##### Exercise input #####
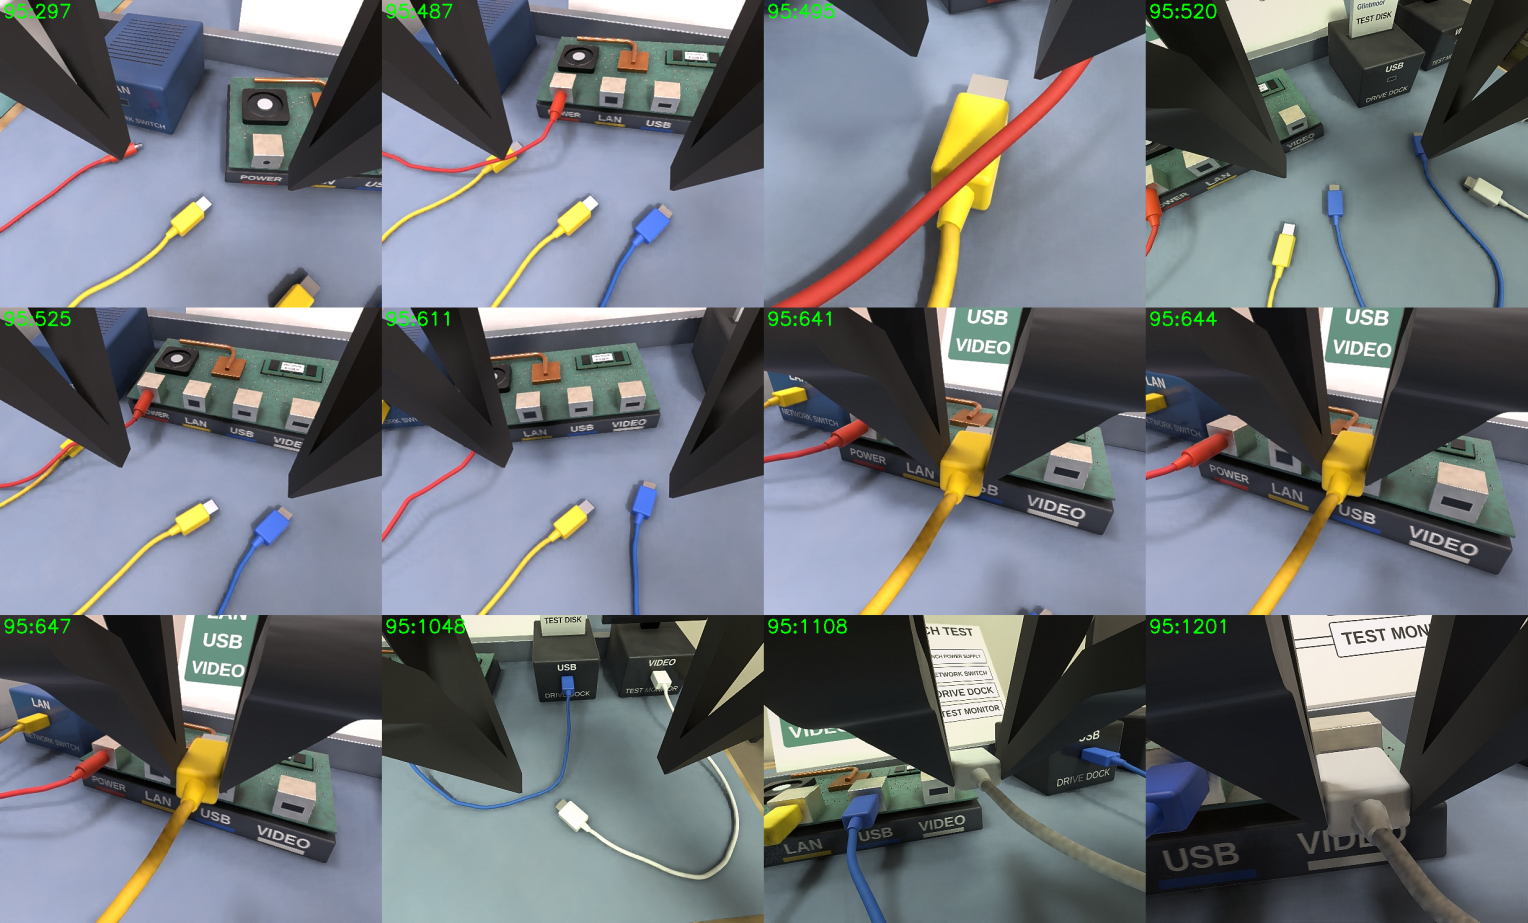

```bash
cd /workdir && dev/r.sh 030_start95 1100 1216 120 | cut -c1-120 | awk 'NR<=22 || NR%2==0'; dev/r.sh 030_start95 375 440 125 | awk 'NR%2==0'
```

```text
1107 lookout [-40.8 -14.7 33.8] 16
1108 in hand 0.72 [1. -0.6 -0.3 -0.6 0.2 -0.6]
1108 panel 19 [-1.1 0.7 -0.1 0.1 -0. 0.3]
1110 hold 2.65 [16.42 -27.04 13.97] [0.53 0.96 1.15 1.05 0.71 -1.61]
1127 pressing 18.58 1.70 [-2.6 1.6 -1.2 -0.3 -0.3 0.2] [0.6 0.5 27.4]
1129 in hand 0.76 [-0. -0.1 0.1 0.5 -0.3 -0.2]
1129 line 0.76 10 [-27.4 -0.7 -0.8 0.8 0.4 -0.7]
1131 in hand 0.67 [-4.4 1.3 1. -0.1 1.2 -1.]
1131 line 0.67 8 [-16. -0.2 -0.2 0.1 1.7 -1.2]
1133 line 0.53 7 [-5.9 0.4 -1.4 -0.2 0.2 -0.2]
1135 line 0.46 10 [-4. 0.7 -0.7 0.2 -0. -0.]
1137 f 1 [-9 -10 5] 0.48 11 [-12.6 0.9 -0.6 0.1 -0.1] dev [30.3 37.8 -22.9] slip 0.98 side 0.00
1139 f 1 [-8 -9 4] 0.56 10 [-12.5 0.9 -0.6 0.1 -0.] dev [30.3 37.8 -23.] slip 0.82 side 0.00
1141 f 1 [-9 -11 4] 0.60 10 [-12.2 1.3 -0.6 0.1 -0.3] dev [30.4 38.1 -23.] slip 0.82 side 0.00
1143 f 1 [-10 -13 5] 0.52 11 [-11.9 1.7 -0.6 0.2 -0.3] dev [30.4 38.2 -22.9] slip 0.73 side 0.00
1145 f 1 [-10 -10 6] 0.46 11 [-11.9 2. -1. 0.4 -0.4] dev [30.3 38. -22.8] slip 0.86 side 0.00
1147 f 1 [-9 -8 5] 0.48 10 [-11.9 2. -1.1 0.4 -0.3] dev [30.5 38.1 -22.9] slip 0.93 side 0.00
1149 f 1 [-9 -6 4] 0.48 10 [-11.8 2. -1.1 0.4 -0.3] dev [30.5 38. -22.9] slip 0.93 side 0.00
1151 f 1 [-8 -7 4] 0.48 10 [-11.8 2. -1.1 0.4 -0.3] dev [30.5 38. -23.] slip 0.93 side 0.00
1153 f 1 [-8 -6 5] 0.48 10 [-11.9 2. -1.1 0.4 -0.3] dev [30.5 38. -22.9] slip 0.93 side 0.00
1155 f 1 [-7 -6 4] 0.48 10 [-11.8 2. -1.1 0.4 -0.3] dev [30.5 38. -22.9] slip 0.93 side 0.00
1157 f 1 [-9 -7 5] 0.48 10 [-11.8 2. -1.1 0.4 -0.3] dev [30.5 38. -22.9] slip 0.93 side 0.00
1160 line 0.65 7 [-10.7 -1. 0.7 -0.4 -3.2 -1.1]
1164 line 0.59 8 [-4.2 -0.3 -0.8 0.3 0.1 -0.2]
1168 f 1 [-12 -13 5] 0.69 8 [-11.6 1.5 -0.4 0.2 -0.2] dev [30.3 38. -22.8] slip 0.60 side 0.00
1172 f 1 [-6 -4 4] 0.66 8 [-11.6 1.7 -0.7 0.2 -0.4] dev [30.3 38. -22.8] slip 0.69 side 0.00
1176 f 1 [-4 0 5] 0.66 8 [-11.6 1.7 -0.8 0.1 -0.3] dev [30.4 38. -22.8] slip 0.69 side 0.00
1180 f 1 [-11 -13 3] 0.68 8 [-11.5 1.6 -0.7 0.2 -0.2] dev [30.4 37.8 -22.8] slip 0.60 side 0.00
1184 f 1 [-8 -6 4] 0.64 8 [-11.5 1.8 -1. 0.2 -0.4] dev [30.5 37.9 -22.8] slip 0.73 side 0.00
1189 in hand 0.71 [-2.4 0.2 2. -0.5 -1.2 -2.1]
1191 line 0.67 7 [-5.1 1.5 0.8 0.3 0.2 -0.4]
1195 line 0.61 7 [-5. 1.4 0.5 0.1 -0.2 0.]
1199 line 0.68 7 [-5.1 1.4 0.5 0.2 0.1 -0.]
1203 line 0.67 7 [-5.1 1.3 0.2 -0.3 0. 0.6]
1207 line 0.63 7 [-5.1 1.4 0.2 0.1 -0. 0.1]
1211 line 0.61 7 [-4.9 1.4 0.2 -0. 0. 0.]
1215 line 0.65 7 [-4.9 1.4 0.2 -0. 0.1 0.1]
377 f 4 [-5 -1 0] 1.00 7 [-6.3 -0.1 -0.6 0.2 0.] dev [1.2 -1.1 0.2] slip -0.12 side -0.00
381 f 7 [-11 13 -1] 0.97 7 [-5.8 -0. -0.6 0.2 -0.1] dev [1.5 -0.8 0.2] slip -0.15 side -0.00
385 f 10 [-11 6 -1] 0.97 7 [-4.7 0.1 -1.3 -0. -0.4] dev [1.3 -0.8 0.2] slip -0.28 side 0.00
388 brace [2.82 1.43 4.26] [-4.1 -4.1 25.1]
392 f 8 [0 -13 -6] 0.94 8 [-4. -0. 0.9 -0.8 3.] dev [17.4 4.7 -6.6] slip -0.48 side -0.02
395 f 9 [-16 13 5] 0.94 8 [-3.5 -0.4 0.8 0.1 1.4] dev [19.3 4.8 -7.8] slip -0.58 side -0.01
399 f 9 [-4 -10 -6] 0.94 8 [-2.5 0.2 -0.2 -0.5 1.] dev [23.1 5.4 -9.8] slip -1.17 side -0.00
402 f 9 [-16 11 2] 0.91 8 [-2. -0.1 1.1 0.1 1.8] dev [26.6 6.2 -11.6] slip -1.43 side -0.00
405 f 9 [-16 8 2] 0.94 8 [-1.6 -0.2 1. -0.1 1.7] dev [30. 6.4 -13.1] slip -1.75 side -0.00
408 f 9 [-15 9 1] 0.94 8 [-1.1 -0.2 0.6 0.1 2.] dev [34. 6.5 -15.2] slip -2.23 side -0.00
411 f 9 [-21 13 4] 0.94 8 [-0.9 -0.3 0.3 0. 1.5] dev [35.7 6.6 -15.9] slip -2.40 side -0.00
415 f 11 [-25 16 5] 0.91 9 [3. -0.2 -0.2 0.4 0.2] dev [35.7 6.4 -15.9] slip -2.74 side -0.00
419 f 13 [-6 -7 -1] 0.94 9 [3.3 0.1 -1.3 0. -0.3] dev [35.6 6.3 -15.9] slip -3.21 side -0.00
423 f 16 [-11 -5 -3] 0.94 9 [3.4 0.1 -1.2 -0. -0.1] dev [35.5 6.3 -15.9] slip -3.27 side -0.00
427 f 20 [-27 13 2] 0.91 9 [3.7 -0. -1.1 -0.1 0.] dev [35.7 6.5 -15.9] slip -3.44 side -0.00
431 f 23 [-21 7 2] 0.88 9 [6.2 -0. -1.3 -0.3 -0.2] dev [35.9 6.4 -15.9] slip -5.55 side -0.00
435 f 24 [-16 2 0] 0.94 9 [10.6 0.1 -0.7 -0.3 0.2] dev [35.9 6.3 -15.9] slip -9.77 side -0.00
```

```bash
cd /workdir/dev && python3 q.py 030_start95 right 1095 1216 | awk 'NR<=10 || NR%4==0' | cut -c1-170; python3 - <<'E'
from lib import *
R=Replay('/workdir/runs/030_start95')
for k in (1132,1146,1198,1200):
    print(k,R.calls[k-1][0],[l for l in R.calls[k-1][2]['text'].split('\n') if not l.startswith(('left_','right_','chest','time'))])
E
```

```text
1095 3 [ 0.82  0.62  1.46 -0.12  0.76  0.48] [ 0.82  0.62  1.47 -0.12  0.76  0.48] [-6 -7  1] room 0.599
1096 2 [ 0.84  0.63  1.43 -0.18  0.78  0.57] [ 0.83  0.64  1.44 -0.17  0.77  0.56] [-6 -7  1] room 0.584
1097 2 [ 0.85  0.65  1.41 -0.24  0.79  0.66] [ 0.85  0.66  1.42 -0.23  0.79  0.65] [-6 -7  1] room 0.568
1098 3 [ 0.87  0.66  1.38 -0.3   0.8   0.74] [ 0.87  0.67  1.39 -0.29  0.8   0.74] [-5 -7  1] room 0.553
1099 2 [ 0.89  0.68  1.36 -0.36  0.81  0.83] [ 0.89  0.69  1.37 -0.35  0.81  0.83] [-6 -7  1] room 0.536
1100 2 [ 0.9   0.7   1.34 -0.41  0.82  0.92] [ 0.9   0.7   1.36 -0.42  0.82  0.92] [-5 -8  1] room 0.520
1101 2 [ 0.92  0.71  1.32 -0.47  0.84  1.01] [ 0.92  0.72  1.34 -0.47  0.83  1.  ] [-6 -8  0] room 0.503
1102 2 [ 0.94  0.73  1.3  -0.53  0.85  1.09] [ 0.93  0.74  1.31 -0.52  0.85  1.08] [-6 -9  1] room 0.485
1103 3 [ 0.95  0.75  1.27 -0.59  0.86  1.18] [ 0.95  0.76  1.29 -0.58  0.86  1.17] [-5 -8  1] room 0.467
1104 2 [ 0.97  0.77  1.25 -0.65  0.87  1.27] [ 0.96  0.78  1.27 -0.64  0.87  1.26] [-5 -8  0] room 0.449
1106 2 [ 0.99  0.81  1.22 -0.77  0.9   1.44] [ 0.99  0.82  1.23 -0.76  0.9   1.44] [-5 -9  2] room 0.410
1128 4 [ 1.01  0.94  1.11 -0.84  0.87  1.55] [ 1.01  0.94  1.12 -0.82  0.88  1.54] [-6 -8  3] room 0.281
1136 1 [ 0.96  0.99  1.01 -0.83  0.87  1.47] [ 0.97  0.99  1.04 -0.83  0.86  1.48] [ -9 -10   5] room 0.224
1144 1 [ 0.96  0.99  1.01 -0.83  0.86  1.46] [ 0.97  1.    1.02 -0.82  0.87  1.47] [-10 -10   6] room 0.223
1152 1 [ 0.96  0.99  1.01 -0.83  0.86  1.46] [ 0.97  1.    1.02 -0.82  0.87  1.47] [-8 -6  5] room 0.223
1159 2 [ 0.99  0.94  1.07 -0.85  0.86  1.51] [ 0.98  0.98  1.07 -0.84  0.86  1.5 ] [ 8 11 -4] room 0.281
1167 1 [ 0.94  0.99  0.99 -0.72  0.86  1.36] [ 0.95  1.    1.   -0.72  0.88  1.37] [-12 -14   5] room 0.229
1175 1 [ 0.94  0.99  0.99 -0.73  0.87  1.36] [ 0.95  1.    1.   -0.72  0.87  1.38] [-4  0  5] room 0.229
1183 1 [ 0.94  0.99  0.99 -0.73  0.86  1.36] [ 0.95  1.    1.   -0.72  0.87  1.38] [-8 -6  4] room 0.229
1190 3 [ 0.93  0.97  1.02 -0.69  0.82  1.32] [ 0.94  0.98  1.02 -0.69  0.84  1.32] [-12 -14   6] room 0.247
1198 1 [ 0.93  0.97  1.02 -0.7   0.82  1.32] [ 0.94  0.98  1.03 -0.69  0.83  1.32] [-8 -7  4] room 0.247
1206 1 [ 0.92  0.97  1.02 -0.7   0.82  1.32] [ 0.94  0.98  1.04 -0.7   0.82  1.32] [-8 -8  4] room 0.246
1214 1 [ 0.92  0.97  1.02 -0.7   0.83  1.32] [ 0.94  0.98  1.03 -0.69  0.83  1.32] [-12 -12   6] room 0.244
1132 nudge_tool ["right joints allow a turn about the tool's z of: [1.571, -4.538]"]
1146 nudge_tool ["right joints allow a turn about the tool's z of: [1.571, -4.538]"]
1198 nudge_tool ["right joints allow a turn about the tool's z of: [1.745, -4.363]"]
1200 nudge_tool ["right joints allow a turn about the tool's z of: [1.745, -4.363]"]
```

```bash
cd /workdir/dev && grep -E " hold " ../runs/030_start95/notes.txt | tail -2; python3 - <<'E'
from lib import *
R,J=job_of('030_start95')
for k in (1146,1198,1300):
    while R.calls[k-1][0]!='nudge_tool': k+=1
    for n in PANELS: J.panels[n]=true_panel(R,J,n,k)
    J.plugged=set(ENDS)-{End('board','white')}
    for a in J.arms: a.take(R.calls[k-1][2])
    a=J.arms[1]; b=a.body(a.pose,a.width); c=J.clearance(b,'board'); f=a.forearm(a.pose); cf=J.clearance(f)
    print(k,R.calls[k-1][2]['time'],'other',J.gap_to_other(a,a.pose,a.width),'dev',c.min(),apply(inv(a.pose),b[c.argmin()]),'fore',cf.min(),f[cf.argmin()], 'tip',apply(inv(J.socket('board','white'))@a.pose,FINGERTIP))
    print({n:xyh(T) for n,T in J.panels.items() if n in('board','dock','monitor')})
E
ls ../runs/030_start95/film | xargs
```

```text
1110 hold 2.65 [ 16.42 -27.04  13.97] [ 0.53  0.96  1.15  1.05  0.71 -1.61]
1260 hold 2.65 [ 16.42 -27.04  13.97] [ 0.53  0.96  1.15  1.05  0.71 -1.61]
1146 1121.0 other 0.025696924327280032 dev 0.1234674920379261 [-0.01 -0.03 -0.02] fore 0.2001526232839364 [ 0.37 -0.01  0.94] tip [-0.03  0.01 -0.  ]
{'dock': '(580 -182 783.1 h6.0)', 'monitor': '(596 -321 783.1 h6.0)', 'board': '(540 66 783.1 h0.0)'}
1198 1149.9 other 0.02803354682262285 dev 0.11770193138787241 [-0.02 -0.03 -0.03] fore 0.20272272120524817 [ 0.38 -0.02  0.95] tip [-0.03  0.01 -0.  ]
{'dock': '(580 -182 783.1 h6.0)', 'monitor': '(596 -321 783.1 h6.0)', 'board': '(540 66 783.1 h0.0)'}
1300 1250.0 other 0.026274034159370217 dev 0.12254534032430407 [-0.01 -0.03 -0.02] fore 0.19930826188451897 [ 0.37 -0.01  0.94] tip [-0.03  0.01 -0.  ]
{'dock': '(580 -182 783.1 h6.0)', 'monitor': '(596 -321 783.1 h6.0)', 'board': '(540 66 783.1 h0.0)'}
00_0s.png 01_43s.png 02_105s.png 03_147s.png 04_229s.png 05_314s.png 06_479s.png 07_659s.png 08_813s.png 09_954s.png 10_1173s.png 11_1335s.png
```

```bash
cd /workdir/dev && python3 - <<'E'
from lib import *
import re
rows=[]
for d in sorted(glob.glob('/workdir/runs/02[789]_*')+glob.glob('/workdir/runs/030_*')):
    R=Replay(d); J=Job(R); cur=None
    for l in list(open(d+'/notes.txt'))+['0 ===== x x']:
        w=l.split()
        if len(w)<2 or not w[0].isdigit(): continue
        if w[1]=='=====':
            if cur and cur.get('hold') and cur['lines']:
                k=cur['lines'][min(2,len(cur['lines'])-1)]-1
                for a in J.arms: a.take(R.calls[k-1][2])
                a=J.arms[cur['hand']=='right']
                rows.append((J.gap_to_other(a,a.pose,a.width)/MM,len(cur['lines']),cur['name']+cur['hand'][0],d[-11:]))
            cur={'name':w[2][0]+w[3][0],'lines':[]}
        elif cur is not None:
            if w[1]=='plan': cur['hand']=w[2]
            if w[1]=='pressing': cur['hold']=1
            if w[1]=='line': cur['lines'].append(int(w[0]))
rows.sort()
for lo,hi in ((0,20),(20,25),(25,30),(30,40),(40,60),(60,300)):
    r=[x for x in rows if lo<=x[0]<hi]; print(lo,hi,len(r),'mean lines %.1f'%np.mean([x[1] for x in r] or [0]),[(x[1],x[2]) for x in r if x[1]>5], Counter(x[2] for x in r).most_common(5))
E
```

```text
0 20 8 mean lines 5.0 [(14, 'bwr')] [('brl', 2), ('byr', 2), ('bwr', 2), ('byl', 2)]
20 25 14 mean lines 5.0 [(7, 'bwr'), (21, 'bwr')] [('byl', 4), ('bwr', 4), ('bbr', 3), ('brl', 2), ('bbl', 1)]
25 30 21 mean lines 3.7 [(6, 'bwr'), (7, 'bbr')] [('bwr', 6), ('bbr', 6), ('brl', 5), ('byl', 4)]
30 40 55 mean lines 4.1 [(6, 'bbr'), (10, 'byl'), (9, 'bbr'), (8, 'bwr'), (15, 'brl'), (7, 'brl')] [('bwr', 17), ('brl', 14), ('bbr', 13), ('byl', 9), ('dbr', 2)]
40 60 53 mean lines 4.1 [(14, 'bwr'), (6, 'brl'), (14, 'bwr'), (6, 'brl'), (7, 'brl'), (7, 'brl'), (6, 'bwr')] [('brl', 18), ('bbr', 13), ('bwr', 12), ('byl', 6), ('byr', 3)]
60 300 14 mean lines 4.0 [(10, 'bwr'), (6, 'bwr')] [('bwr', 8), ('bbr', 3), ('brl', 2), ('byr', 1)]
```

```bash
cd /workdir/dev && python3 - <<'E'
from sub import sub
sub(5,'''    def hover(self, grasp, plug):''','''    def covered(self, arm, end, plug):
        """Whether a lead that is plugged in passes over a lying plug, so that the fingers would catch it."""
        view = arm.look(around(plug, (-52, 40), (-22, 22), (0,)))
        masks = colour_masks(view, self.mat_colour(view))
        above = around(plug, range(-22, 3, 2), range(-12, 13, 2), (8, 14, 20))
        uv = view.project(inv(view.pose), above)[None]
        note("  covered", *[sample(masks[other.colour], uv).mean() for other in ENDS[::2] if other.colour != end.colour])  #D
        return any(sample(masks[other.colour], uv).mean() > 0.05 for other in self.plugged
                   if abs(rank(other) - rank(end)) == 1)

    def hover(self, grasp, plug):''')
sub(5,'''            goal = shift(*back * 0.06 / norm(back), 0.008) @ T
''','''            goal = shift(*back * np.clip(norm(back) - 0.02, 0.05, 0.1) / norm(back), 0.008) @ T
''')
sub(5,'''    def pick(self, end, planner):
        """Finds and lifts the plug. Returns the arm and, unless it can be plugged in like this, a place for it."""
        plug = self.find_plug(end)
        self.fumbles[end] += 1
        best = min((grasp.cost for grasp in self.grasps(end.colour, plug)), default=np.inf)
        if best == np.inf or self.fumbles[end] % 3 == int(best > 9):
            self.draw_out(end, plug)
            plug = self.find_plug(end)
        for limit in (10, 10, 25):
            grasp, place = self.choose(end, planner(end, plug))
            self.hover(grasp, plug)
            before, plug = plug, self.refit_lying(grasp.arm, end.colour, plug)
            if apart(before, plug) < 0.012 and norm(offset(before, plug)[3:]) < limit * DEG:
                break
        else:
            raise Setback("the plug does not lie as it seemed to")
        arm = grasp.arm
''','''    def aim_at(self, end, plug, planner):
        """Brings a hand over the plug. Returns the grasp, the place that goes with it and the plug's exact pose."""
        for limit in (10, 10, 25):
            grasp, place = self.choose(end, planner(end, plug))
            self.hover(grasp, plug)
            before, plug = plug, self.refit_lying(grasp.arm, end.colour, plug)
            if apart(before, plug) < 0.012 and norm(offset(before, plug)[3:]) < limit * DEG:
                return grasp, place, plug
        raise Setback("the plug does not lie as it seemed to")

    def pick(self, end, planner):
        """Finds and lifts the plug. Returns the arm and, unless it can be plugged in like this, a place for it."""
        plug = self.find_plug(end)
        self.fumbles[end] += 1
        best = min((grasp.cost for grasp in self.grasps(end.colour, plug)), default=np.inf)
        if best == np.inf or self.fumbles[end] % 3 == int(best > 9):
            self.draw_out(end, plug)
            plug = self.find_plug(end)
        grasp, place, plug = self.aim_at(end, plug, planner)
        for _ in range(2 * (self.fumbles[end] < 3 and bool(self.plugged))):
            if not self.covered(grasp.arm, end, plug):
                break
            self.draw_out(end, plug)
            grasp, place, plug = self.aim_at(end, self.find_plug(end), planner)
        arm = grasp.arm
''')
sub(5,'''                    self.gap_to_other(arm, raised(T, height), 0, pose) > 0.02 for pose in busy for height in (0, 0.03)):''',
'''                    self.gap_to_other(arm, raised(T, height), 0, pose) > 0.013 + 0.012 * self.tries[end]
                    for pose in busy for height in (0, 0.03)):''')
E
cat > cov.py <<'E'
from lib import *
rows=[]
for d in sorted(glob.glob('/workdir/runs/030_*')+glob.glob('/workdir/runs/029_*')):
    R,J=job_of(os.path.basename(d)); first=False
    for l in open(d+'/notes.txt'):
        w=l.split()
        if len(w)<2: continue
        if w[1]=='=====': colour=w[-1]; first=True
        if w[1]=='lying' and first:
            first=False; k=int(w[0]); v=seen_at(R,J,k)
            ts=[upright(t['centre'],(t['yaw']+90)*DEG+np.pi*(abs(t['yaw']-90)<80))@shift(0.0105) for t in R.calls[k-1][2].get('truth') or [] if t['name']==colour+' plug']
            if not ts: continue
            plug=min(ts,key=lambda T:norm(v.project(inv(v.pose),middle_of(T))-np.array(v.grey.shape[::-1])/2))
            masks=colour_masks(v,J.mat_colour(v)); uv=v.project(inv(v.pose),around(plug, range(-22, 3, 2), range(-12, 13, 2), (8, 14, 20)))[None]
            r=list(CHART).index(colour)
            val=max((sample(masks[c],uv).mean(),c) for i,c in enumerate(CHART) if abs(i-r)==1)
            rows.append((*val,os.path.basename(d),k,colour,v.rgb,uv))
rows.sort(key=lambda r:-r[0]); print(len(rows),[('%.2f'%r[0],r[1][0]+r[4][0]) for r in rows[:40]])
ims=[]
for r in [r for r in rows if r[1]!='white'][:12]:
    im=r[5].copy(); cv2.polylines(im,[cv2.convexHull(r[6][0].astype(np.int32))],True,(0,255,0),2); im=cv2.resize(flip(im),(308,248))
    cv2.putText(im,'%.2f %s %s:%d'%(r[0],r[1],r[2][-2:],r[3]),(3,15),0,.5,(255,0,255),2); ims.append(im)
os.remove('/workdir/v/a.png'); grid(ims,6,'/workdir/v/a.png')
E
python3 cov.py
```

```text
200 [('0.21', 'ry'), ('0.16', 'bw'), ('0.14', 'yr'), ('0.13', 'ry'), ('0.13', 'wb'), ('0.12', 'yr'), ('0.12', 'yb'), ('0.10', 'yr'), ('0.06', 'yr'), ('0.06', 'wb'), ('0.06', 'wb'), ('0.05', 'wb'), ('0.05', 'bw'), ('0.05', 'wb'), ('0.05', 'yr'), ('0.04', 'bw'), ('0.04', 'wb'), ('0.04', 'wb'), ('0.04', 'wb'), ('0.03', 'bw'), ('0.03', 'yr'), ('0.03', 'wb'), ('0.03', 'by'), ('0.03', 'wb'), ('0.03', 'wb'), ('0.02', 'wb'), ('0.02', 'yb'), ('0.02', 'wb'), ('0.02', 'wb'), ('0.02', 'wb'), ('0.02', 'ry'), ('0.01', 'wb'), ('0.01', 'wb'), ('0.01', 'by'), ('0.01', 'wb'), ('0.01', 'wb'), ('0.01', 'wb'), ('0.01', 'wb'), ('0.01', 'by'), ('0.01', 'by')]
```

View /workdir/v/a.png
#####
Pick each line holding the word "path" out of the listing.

    R,J=job_of(os.path.basename(d)); first=False
            rows.append((*val,os.path.basename(d),k,colour,v.rgb,uv))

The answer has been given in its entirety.